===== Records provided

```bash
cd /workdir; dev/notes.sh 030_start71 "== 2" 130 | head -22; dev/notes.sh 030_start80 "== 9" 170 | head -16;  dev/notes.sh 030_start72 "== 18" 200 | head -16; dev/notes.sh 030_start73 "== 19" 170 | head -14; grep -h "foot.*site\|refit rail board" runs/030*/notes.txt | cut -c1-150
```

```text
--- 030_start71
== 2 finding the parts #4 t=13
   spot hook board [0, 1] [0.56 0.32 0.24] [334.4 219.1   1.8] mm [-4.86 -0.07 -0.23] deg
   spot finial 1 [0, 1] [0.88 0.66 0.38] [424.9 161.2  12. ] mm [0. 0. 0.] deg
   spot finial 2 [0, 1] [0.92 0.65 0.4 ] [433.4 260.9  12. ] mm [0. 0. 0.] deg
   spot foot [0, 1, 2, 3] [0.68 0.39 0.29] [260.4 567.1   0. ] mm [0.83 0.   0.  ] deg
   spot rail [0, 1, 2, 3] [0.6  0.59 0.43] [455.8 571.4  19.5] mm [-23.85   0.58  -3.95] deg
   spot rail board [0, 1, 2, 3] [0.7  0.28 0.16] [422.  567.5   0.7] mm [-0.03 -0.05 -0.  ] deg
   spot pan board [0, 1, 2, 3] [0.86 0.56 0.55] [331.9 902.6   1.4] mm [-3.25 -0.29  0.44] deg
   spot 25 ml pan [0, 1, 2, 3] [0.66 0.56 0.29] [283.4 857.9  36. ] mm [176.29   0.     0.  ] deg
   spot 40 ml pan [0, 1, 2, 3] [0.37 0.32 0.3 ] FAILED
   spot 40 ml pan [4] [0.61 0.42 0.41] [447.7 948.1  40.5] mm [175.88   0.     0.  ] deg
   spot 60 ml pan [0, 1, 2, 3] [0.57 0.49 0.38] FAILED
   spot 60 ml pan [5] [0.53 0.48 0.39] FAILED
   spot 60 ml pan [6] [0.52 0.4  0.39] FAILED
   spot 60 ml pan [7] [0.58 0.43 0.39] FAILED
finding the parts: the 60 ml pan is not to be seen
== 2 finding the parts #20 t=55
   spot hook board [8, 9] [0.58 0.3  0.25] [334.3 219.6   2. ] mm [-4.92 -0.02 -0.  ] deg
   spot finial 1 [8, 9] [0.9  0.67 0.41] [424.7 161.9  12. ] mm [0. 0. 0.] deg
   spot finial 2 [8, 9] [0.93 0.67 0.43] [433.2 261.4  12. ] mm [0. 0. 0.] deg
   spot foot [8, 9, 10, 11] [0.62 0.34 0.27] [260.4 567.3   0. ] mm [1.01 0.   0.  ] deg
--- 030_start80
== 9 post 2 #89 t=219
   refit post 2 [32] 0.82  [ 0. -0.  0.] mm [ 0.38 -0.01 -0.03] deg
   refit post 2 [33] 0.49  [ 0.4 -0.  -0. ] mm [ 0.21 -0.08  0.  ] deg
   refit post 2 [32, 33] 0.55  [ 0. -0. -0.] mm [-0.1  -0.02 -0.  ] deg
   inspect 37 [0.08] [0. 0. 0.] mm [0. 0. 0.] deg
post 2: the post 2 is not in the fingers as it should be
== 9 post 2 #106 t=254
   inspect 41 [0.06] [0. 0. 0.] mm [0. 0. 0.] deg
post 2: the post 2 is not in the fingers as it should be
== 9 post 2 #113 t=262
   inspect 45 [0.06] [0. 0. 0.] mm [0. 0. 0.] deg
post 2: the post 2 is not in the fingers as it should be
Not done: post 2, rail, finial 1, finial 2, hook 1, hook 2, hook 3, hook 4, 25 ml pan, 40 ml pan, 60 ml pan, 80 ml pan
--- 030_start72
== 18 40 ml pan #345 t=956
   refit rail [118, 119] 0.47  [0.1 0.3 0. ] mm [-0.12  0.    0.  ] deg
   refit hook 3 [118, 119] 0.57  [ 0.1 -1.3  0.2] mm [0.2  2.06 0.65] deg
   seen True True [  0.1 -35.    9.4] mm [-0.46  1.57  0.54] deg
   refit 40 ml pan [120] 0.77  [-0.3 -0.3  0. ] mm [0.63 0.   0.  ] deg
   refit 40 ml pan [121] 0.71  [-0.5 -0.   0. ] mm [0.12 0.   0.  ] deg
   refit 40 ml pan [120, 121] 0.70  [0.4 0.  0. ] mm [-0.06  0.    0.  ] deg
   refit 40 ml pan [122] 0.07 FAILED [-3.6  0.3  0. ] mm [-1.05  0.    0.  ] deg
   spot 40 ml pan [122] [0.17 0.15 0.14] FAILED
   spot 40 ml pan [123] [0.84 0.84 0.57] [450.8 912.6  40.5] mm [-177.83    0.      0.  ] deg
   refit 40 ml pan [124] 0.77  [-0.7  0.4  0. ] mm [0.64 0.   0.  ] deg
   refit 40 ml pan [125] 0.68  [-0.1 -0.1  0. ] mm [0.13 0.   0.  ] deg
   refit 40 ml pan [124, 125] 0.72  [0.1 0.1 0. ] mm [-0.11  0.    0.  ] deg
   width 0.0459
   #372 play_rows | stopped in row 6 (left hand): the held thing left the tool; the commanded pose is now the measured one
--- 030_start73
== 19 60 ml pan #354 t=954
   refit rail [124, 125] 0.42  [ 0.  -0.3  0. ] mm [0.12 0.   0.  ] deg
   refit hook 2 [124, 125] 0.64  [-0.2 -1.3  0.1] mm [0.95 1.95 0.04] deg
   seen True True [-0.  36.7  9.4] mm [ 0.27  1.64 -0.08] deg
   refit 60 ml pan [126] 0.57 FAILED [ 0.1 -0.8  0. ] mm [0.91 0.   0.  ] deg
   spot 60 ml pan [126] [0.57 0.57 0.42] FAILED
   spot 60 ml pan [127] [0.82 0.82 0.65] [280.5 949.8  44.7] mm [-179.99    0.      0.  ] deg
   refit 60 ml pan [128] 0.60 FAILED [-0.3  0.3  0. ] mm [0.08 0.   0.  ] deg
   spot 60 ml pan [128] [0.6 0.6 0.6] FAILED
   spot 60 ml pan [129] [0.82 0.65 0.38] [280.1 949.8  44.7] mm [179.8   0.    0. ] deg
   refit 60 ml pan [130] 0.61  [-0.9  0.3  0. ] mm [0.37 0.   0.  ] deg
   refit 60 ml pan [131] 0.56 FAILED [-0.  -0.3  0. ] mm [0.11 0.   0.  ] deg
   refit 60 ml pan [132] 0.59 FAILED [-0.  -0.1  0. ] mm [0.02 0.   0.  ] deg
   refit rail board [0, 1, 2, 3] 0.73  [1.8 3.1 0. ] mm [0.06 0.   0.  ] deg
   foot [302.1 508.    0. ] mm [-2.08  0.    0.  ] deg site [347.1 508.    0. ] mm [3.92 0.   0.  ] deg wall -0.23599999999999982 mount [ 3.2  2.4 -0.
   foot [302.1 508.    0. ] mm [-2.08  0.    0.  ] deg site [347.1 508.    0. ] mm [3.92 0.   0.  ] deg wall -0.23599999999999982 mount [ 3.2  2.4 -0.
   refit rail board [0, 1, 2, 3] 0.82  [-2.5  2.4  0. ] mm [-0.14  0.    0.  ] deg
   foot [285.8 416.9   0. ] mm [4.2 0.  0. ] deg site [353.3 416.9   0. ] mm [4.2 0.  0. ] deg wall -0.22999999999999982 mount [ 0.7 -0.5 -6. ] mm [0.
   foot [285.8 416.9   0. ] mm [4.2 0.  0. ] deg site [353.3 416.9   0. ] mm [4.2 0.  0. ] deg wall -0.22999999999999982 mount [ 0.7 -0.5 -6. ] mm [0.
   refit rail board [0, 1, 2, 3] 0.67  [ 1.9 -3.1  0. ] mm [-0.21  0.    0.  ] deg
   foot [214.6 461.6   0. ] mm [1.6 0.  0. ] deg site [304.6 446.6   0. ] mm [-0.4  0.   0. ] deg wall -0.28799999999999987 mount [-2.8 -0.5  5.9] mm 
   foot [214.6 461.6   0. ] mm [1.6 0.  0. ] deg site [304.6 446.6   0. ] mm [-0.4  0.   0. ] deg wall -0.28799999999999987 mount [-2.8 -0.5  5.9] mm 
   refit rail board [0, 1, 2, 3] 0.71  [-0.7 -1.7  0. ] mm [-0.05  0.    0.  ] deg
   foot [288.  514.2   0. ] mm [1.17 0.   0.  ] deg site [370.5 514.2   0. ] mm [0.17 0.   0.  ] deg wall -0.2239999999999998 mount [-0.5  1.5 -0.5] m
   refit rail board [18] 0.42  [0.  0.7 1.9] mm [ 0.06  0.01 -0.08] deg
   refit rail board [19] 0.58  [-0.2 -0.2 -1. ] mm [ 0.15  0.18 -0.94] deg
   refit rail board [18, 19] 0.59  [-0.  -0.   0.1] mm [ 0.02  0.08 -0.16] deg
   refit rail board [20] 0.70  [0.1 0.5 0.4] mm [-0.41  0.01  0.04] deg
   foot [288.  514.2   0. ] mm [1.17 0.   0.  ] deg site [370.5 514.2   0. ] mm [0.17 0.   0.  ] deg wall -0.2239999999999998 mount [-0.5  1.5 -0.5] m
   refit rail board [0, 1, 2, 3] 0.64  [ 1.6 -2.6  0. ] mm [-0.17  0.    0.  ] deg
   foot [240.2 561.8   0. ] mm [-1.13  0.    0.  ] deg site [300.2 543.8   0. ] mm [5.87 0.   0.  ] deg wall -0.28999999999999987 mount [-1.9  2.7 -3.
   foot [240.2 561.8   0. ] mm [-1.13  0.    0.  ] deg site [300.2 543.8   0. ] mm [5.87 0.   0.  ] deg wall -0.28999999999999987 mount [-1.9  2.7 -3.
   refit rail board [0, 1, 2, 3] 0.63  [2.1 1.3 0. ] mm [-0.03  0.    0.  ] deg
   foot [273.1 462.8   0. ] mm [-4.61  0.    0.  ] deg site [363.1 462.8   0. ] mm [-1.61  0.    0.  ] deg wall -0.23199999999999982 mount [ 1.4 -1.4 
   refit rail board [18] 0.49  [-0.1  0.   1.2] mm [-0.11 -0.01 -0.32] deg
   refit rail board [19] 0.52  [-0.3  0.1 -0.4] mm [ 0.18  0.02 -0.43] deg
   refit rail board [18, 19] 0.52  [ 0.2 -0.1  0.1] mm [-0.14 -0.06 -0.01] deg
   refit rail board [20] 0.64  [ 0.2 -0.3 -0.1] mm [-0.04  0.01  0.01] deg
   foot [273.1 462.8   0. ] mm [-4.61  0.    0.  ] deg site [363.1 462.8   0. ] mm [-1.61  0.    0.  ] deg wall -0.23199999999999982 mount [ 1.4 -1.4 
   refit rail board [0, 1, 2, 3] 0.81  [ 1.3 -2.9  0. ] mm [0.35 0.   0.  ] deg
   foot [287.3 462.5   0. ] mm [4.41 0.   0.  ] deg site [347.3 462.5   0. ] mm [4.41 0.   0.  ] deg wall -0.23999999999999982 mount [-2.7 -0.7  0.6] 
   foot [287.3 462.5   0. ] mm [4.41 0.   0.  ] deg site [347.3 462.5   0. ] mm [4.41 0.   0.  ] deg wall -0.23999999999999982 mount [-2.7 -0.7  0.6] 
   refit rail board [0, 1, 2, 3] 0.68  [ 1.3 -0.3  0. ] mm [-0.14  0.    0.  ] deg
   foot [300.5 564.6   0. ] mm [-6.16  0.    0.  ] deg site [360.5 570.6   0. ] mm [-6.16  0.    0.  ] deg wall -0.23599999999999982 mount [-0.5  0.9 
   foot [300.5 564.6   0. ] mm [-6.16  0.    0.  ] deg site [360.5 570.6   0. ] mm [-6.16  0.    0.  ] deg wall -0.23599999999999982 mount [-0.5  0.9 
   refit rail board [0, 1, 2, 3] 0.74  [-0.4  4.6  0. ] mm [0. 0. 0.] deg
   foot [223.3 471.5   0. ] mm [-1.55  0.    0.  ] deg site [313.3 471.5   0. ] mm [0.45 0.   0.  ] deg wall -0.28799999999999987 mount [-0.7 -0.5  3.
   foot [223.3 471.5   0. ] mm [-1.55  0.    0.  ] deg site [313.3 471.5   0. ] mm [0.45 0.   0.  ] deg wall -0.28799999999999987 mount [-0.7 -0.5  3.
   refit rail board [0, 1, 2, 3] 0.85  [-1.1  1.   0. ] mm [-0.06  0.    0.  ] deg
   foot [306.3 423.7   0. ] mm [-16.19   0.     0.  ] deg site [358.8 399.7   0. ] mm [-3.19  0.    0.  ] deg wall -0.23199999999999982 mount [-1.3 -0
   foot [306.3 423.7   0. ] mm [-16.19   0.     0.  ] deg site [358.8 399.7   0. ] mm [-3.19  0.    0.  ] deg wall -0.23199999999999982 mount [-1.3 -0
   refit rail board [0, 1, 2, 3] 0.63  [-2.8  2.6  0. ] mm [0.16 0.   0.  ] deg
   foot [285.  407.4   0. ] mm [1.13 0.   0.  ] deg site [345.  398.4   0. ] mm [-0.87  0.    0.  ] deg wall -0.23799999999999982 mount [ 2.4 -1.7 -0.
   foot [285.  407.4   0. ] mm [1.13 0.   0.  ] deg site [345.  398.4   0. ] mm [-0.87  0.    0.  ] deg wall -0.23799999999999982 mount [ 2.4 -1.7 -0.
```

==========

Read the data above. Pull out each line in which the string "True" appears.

   seen True True [  0.1 -35.    9.4] mm [-0.46  1.57  0.54] deg
   seen True True [-0.  36.7  9.4] mm [ 0.27  1.64 -0.08] deg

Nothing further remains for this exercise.